我站在豆腐车前,使劲地踮起脚来,说:“豆花嫂,我要一块边上的哈。”
她听了,很温柔地说:“小丫头,我知道呢,你喜欢吃豆腐边儿,我给你特意留着呢。”此时,看到豆腐车子上热气腾腾的,雪花舞得更是起劲儿了,歌声也越加动听婉转,好似直往心里钻,一缕缕豆腐的清香也直往心脾里沁。周围还围着好多买豆腐的,说说笑笑,李大爷,张大娘,赵家媳妇……当然,也缺少不了大嘴婶子的。还有,如我这样大的小孩子,都是家里大人去上班了,又没有闲人在家的,小孩子只好出来买豆腐了。没事儿的,放心好了,豆花嫂童叟无欺,大人们都很放心。每次遇见小孩子来买豆腐,豆花嫂都是多嘱咐几句:“小心呀,路上慢点走,不要急,别再滑倒了。”遇见老人去买她的豆腐,豆花嫂就会推着豆腐车子护送到门口。

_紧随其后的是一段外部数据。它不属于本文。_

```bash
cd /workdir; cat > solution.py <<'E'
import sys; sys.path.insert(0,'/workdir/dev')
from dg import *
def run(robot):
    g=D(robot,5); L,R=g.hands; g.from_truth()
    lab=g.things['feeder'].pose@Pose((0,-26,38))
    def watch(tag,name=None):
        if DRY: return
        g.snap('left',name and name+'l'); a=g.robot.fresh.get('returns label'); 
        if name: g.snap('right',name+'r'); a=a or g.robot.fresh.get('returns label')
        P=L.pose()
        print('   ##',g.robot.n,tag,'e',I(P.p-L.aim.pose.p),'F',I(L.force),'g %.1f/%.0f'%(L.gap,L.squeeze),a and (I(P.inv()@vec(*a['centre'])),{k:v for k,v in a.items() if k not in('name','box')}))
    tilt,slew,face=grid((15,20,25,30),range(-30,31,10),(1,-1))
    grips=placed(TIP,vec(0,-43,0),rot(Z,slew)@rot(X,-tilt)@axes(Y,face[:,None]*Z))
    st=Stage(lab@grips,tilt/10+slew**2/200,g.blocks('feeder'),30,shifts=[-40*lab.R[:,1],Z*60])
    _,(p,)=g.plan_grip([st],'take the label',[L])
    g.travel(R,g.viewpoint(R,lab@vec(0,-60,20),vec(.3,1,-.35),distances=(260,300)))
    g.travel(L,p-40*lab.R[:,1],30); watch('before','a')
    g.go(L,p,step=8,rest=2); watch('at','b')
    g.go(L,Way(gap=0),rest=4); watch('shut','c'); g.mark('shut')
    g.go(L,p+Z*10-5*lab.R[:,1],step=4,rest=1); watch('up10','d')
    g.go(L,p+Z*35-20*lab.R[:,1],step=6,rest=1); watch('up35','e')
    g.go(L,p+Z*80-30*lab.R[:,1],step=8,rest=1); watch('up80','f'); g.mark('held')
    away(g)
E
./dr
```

我去卖豆腐时,很喜欢站在她的身旁,一边贪婪地猛吸着豆腐的香气,一边看着她忙碌的样子。就见她动作麻利,先称好我拿去的豆子,又用一把切豆腐的刀,切下一块豆腐。一般都是一刀准的,之后她再切下一小块,说:“已经足称了,这是搭上的。”
买完了豆腐,我往往不舍得走,端着热热的盆子,再逗留一会儿,是想多看一会儿豆花嫂忙碌的样子,多听一会儿她的有说有笑,也多听听那首《一剪梅》。真的好听呢,咋也听不够呢!有一次,我无意之中听到大嘴婶问:“豆花嫂呀,你家男人还不好吗?”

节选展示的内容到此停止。